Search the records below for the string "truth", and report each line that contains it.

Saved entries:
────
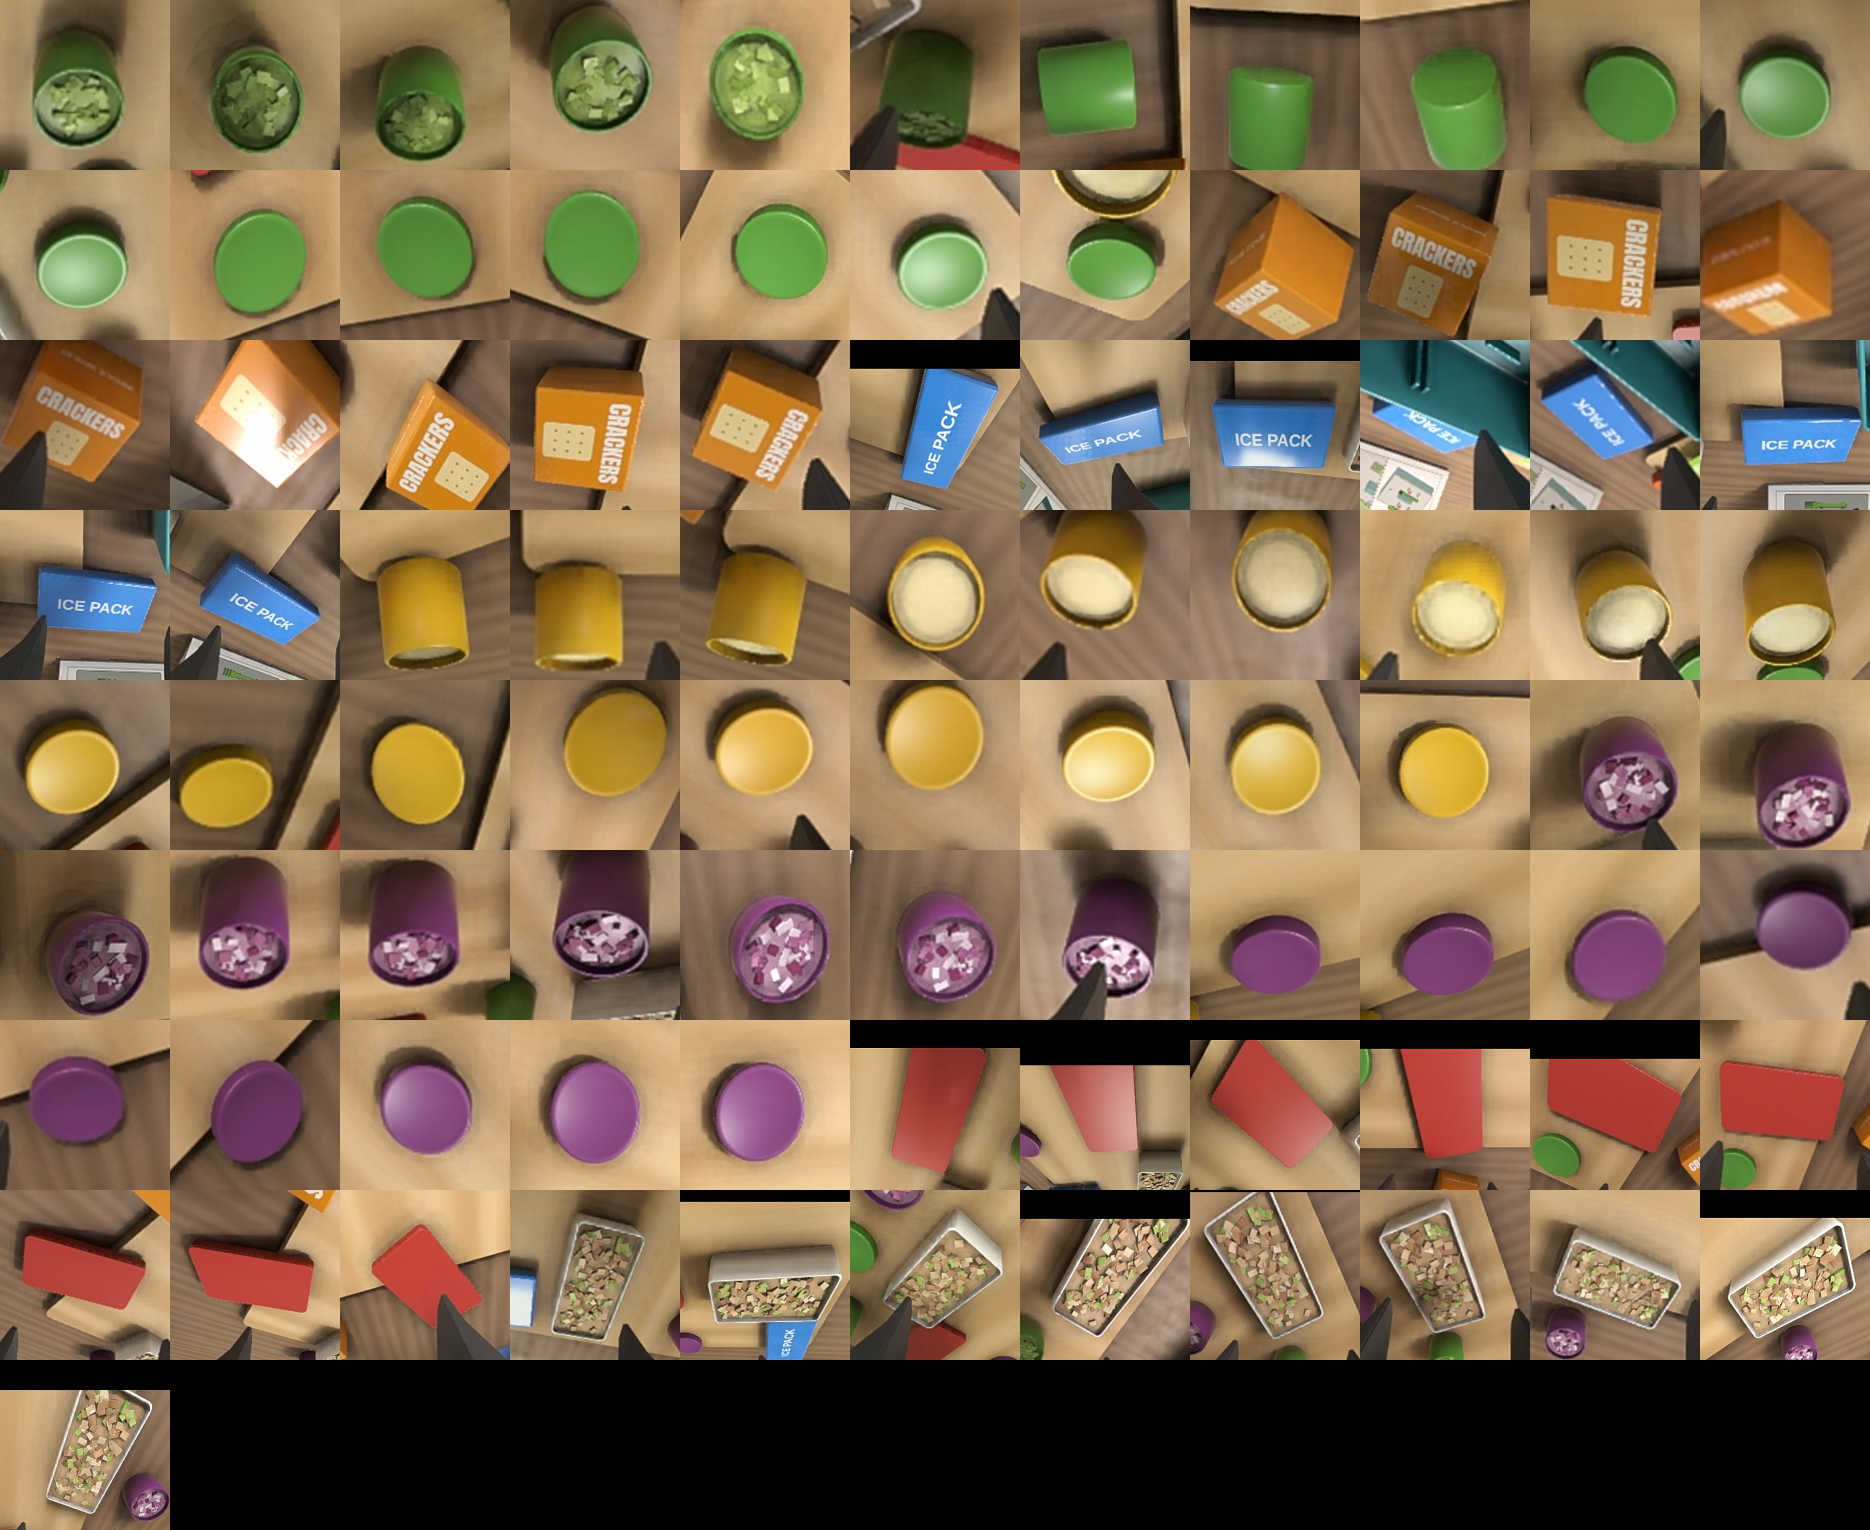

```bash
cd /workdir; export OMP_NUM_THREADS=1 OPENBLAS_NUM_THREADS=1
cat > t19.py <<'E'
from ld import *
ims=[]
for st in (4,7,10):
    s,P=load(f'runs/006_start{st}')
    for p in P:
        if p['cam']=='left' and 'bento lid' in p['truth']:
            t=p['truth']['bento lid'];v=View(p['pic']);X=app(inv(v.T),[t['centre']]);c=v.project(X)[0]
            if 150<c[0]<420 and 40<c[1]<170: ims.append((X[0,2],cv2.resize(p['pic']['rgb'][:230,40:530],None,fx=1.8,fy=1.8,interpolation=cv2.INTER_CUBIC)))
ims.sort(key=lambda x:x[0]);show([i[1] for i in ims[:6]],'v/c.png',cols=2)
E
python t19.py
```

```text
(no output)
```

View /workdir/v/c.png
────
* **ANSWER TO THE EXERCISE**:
        if p['cam']=='left' and 'bento lid' in p['truth']:
            t=p['truth']['bento lid'];v=View(p['pic']);X=app(inv(v.T),[t['centre']]);c=v.project(X)[0]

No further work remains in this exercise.